My experiences with first-year and upper-level writing instruction have further confirmed that if you are grading, you may not be teaching.
Specifically, teaching citation and scholarly writing has revealed a problem that directly exposes why grading often works against our instructional goals.
First, let me stress again that the essential problems with grading include how traditional practices (such as assigning grades that are averaged for quarter and/or semester grades that are then averaged for course grades) tend to blur the distinction between summative and formative grades, inhibiting often the important role of feedback and student revision of assignments.
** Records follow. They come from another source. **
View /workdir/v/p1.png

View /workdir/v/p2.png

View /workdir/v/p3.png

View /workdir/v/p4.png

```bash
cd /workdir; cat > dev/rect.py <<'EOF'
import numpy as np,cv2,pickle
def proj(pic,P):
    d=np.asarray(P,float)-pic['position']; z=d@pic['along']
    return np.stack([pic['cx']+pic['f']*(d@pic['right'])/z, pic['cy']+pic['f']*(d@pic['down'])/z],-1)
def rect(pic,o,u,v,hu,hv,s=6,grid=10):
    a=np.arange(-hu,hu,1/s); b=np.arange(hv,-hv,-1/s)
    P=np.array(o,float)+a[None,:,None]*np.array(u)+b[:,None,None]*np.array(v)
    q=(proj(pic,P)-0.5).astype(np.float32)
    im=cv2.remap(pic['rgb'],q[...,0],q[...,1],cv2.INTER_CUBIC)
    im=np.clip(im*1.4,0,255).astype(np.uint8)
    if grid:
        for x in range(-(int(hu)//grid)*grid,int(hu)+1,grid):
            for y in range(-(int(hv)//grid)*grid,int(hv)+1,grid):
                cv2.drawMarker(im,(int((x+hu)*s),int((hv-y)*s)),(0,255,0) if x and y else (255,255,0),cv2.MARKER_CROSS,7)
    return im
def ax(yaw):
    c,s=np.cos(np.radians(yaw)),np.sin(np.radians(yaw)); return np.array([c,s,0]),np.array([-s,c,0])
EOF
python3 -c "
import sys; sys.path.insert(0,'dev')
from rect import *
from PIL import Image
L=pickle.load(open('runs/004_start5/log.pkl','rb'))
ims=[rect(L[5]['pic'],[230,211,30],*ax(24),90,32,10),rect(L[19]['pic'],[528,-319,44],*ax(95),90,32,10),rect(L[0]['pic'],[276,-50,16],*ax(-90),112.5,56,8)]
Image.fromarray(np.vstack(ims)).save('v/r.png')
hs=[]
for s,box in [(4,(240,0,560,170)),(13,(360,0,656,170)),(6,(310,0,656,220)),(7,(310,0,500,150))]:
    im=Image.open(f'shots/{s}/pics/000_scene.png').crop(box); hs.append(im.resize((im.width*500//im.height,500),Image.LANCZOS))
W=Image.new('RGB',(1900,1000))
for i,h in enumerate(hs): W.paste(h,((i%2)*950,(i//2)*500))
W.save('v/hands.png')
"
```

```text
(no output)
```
The blurring of formative and summative grades that occurs in averaging, as I have confronted often, deforms teaching and learning because students are being held accountable during the learning process (and thus discouraged from taking risks).
To briefly review the problems with grades and averaging, let me offer again what my major professor argued: Doctors do not take a patient’s temperature readings over a four-day stay in the hospital in order to average them, but does consider the trajectory of those readings, drawing a final diagnosis on the last reading (or readings). Thus, averaging is a statistical move that distorts student growth, deforms the value of reaching a state of greater understanding.
I struggle to break through students resisting the drafting, feedback, revision process because they have been taught to submit instantly perfect work; that their identifiable flaws are the loss of points-not necessary areas to learn, grow, and excel.
As I end my thirty-fourth year teaching, I cannot stress hard enough that if you are grading, you may not be teaching, and your students likely are not learning the very things you value enough to assess.